She hadn’t made a sound or jerked her foot the way he’d expected. Blood trickled out, the flow increasing the deeper he went. He mopped at the incision with a corner of the T-shirt he had wadded beneath her heel.
Sweat beaded his face as he worked, separating the small wound, searching for the foreign object he was sure would be there. Nothing! The tissue beneath the skin looked totally undisturbed except for the incision he had made.
“Damn!” he growled, grabbing the flashlight and holding it directly over the cut. Again he stanched the blood and searched, probing with the flat of the blade until he was sure. What he was looking for simply wasn’t there.
“What?

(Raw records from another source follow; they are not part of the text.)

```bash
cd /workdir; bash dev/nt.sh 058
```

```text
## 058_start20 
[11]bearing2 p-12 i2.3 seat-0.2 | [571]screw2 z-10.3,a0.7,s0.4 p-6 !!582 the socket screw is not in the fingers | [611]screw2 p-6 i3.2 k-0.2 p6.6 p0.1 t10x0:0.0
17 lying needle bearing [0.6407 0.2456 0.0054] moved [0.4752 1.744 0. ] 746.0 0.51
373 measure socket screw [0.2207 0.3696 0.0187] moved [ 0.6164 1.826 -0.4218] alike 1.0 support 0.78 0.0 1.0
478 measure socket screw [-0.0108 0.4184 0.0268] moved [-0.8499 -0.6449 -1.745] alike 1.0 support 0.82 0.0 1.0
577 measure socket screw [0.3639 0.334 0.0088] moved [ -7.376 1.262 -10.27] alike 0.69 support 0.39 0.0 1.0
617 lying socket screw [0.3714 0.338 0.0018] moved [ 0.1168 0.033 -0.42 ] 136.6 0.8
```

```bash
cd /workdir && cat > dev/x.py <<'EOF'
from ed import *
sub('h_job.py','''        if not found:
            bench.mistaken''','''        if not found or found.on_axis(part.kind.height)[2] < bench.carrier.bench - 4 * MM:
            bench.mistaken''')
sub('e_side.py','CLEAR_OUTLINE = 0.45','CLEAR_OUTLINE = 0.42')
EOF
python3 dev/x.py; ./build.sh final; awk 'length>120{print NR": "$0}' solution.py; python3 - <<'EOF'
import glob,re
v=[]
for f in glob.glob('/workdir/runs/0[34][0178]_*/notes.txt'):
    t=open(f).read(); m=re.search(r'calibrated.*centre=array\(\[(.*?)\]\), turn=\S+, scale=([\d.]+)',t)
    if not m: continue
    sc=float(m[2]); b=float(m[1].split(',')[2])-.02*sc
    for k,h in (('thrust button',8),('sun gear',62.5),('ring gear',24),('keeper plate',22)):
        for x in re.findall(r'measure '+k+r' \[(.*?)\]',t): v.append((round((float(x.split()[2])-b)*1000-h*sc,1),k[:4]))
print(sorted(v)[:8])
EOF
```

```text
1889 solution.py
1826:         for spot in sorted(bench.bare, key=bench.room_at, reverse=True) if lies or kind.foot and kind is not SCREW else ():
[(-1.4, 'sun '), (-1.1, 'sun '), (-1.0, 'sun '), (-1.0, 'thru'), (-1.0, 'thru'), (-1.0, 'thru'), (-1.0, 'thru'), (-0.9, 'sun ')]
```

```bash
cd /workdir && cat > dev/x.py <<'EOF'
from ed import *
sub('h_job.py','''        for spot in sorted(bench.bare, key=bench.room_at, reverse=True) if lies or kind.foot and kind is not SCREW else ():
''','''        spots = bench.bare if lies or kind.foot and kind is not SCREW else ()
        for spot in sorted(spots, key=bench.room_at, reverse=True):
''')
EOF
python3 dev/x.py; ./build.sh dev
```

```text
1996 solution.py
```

What’s wrong?” she asked, her voice higher pitched than usual.
Joe sighed heavily and shook his head as he looked up and met her worried gaze. “Looks like it was just a mosquito bite.” But now it was a gaping little wound that was bleeding profusely and probably hurting like the devil.
“Then where could the transmitter be?” she demanded in a small voice. “Where could he have put it?”
Joe was already cutting a portion of the clean shirt to tie around her ankle as a bandage. “Looks like you might be able to pay me back for this little mistake. I guess it’s my turn.”
Martine watched, knowing her attention was a little too avid, as Joe sat back on his heels and hastily ripped off his shirt. Muscles rippled and gleamed in the glow of the flashlight. He wore a grim, narrow-eyed expression and she knew hers probably matched it.
“Must have slipped me a mickey one night and put it where I wouldn’t notice. Dammit, I thought I’d gained his trust.”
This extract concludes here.